This flash fiction piece is written for The Terrible Minds Flash Fiction Challenge. This week the challenge was to write 1000 words or less on the theme of the danger of undeserved power.
A Fallen God – 691 words
Hope had no idea how Bitty became the leader.
Perhaps the nuclear fallout had fried most of their brains. Bitty had an idiotic name, but worse than that he had a God complex.
They walked around aimlessly the first day, collecting people and food. Bitty had on a red coat, and people began to follow him. He dictated rules and led with an iron fist. Halfway through the first day, a teenager stole a can of green beans from Bitty, and he banished him to almost certain death. No one could survive this alone. Then they had found the clearing in the forest, and Bitty had set up camp.
Ash began to rain down on them, and Bitty sat in the center of the clearing like a lump on a log.
“I think we need to find shelter,” Hope said.
Bitty ate a granola bar, one of the few left in the stash. “They’re all dead.”
“If we don’t want to be dead, I think we need to find a shelter,” Hope repeated herself.
The group squatted around Bitty, eyeing the granola bar. He smiled then let out a maniacal laugh.
“Need I remind you, I’m in charge, Hope.”
“And a fine job you’re doing,” she muttered under her breath.
In a previous life, one before the nuke went off Bitty had been a janitor at the school where Hope taught science. He terrorized the children by jumping out of the bathroom stalls. He thought it was funny, but no one else did.

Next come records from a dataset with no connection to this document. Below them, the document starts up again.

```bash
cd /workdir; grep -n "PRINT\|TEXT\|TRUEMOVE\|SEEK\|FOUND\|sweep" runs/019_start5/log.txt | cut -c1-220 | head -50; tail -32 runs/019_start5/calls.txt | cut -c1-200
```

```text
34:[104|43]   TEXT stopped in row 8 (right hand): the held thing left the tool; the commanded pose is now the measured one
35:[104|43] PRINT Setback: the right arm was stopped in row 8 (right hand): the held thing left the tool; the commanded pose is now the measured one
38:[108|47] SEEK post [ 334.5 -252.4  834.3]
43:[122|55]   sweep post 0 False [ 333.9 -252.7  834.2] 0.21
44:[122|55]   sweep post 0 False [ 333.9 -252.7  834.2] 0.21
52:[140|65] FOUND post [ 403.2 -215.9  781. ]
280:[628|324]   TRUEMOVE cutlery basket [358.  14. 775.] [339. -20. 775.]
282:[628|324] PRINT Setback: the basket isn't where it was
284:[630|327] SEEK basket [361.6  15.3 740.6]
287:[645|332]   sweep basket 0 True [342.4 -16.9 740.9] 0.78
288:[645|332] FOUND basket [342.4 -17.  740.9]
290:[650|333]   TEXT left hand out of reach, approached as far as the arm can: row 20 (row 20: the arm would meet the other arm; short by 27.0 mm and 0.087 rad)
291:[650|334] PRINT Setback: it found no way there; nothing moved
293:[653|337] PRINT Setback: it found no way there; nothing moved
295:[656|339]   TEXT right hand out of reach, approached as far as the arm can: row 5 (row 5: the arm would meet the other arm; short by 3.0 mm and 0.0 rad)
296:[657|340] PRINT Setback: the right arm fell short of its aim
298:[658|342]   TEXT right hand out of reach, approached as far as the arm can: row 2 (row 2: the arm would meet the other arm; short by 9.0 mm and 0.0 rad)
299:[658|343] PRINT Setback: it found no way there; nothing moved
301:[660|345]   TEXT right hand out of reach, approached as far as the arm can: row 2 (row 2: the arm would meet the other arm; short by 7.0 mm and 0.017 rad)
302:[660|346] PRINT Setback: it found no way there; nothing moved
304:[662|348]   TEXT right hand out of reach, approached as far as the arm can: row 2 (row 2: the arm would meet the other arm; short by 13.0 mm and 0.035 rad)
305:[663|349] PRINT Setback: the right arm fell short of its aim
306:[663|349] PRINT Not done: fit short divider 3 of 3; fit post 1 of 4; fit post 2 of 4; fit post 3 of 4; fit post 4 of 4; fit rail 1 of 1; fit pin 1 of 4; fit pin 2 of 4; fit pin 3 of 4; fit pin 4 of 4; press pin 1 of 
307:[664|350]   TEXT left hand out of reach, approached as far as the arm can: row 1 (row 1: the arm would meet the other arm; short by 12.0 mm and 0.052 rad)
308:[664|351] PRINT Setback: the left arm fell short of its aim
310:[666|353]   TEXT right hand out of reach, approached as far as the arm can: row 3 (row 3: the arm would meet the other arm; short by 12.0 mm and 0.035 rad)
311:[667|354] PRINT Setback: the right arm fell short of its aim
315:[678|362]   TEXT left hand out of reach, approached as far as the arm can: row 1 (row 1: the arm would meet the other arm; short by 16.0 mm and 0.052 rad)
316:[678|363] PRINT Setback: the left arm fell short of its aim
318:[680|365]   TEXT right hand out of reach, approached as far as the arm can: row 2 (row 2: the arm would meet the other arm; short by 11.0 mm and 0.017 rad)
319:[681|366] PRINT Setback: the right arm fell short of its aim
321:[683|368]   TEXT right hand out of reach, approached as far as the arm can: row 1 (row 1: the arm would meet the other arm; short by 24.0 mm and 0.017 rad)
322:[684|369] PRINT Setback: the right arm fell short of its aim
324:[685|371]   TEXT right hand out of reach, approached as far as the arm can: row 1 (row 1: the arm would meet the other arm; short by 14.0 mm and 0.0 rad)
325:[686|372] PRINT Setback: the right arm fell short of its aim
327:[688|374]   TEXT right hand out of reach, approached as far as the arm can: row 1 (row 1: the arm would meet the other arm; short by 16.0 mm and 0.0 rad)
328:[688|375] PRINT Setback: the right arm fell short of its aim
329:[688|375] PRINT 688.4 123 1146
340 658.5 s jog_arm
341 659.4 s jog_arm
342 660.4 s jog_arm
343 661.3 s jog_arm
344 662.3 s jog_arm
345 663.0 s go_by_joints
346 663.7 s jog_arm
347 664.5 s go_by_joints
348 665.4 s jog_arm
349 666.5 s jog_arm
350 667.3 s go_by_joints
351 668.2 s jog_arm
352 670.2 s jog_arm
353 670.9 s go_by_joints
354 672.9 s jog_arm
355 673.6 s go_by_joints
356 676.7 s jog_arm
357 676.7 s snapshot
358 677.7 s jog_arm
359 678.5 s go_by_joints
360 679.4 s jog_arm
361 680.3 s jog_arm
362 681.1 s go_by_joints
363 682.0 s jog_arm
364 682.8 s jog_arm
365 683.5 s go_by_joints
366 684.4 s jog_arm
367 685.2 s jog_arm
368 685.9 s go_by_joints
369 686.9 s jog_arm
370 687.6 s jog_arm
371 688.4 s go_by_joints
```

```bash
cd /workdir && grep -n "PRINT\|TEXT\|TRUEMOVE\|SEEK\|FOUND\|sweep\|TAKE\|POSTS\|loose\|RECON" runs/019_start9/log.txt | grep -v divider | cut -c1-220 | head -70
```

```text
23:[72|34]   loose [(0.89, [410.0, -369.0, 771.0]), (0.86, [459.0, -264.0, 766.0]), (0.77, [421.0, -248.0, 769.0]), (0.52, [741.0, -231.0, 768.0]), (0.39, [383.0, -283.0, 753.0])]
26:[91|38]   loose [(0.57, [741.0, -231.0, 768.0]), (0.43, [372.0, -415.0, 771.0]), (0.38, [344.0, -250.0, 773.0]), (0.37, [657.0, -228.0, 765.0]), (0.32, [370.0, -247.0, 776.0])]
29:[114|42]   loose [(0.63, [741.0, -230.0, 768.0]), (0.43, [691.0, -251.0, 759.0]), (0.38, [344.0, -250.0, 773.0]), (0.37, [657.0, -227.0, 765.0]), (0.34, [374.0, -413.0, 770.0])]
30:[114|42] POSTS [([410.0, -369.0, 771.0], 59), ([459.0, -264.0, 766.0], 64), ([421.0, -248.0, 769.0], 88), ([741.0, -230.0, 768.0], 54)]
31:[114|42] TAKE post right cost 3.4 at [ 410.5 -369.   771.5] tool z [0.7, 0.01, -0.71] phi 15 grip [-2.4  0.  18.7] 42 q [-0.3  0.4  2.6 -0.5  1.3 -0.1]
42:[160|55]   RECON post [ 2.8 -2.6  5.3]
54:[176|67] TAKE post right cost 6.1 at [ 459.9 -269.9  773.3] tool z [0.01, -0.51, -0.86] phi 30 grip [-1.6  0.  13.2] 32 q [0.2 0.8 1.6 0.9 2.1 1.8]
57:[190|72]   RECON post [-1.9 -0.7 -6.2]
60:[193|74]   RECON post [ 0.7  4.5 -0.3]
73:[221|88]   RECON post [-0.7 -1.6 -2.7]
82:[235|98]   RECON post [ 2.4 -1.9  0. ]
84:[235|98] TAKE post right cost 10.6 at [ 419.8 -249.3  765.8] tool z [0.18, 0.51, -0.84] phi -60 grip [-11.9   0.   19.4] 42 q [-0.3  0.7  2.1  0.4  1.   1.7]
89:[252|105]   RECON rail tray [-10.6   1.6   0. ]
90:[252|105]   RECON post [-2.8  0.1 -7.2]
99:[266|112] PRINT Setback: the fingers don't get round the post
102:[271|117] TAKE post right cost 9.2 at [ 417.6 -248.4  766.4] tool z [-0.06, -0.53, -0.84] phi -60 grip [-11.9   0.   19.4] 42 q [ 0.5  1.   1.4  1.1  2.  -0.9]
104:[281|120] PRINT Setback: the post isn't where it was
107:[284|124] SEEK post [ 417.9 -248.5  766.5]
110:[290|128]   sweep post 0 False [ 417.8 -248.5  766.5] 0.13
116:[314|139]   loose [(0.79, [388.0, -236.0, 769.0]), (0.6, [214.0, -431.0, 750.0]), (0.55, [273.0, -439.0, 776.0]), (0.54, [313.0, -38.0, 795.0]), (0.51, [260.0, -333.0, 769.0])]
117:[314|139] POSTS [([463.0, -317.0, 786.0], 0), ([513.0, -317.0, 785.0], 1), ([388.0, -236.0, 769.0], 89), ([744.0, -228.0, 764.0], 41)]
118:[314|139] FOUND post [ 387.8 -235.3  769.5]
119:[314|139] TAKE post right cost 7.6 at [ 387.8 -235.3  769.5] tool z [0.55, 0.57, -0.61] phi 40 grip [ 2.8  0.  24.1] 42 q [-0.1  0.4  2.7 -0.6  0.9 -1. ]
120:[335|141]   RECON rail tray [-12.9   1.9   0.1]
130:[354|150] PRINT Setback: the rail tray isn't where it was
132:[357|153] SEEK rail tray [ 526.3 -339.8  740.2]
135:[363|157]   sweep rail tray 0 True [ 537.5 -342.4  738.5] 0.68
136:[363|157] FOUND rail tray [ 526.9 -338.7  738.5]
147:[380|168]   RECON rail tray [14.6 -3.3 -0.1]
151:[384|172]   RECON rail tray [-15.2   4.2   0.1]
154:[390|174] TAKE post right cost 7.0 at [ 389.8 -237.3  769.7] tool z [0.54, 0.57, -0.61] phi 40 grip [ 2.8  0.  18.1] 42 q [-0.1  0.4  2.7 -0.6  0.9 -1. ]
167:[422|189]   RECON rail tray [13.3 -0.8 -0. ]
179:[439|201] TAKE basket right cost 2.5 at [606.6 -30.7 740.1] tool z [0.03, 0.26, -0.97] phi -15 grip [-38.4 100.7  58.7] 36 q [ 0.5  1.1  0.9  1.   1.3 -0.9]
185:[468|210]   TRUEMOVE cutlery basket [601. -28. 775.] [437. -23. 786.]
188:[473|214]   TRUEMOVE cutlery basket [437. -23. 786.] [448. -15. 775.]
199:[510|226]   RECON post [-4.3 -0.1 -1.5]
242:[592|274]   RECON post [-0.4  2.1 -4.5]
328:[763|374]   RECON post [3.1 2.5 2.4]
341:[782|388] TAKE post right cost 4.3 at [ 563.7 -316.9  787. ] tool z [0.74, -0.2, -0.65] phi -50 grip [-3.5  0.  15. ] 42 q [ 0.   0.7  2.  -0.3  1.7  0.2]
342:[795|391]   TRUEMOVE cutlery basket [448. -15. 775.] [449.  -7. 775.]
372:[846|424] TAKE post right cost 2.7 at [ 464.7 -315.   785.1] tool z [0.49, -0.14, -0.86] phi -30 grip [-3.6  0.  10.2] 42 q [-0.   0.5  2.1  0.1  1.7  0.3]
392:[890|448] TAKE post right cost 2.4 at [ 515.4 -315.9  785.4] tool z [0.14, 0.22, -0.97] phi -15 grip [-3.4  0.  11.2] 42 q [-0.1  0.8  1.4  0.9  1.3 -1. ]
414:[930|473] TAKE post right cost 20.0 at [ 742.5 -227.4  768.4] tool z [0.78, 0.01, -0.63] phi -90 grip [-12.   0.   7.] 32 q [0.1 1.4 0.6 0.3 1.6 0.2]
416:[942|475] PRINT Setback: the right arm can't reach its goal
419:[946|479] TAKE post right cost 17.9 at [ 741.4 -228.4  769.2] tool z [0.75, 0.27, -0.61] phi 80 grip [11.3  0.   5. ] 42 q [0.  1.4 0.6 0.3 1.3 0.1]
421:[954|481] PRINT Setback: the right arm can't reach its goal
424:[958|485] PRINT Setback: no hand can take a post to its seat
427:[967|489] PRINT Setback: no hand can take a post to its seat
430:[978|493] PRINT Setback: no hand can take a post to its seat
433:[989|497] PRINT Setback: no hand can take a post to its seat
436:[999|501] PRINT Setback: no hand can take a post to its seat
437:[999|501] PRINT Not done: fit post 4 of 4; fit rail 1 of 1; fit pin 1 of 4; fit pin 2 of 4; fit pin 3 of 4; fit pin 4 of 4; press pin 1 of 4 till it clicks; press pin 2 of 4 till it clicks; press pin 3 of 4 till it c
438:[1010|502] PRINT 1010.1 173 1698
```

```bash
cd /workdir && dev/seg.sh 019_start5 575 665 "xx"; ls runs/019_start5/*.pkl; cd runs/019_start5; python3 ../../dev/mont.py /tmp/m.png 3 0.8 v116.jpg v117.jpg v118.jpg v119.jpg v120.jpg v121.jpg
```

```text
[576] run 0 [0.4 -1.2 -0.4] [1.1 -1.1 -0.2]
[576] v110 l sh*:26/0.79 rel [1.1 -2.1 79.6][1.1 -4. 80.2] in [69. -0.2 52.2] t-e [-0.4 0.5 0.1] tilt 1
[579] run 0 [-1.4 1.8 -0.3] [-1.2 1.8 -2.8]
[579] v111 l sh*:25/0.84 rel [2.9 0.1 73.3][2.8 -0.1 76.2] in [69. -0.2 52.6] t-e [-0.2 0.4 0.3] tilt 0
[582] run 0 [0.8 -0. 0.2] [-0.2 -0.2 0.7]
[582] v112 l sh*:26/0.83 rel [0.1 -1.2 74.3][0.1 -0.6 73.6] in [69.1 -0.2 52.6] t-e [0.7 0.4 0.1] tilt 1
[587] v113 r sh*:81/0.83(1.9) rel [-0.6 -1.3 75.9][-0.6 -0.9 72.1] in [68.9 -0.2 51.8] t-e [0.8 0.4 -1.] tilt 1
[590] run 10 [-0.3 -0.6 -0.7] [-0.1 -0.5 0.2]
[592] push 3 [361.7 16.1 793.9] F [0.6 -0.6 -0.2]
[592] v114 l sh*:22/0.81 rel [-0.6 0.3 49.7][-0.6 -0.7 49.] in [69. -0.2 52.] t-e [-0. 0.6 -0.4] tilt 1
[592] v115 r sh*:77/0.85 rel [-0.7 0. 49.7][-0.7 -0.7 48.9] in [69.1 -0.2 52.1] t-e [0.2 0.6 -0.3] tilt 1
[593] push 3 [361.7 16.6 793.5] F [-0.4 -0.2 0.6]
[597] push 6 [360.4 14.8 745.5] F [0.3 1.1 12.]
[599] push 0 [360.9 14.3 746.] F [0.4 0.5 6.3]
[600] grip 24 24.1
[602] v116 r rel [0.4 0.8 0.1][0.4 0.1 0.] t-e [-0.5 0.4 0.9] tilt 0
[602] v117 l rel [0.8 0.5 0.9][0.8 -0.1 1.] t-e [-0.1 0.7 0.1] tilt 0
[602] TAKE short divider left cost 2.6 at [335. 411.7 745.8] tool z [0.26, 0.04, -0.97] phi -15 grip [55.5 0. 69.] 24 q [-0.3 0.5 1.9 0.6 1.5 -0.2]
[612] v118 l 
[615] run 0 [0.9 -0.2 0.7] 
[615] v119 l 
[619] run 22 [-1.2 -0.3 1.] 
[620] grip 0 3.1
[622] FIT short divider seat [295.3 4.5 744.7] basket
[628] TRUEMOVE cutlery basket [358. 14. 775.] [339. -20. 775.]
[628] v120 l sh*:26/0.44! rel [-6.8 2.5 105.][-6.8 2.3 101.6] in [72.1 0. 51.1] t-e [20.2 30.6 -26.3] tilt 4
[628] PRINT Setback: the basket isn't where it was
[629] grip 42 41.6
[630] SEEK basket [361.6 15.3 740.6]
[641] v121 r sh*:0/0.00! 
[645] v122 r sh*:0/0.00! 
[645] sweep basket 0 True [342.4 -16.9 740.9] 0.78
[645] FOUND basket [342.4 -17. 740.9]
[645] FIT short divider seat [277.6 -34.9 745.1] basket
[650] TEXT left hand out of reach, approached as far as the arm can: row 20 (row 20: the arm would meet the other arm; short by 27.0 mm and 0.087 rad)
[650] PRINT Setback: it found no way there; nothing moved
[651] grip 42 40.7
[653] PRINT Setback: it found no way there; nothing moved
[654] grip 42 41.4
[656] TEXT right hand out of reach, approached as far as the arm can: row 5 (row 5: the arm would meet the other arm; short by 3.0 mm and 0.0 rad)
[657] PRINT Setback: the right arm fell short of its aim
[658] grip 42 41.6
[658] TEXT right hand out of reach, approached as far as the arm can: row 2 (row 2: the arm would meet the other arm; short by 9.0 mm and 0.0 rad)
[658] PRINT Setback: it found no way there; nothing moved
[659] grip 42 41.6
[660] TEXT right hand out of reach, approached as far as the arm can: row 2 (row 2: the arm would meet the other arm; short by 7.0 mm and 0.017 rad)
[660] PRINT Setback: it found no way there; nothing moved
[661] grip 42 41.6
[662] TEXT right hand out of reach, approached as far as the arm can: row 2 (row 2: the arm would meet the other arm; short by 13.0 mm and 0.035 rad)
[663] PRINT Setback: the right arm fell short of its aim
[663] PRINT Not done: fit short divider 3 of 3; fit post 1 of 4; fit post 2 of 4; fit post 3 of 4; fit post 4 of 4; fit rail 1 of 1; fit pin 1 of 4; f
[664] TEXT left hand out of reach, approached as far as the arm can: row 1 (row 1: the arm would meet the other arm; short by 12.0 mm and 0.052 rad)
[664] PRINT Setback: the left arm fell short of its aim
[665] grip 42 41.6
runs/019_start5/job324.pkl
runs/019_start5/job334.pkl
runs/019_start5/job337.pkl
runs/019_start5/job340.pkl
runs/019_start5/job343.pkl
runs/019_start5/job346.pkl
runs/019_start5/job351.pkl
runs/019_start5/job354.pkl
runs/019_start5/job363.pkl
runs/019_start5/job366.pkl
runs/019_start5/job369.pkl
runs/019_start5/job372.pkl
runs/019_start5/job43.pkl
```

Hope walked away from the group and started picking up twigs. She wanted to find a cave. The group had sought shelter in the woods so surely there was a cave somewhere around here. She turned around and saw the boy sneaking up on her. Dirty face, torn clothes. He’d been orphaned and added to the group somewhere along the way. Hope guessed he was about ten, but maybe a small twelve.
“You’re right about him, you know.”
“Help me find a cave if you want to tag along.”
“Are we going to just leave them?”
“They’re blind followers and that’s how we got into this mess in the first place. Hand me your coat.”
He looked at his coat, shrugged, slipped it off and handed it to her. She tore it to pieces, with the help of a hunting knife scavenged from one of the dead along the way.
“Tie it loosely around your mouth. This radioactive waste can kill us.”
They found a cave. It wasn’t deep. Scat littered the ground which frightened her but not as much as the death falling from the sky.
The summer sun hid behind the ash rain.
“Shelter is always important, no matter what Bitty says.”
It took two days. Hope heard Bitty preaching his nonsense on the first night. The sheep huddled around him. Bitty said sunshine and fresh air were more important than shelter. The sun could barely shine through the darkening clouds.
On the second day, Bitty’s big mouth remained unusually quiet. The ash had stopped falling. They covered their mouths and crept into the clearing. Bitty sat on a throne of pine needles and coats. Hope could see his chest moving up and down, but just barely. The group of twenty surrounded him. Some had fallen forward on their knees with their heads between their outstretched arms as if they were praising a deity instead of a stupid idiot.
Hope put her arms around the boy.
“Search their pockets and backpacks for food and water. We should move on before more ash falls.”
“Are they dead?”
“Not yet. But they will be soon. There’s nothing we can do for them now. Bitty with his asinine ideas.”
Hope and the boy packed up bags and began marching out of the woods. They stopped at the edge of the clearing and looked back on the scene. Bitty’s head had rolled to the side, propped at an odd angle on his shoulder. Power had corrupted him and led to the deaths of the others. Hope knew she would never make that mistake, not now, when the future depended on their survival.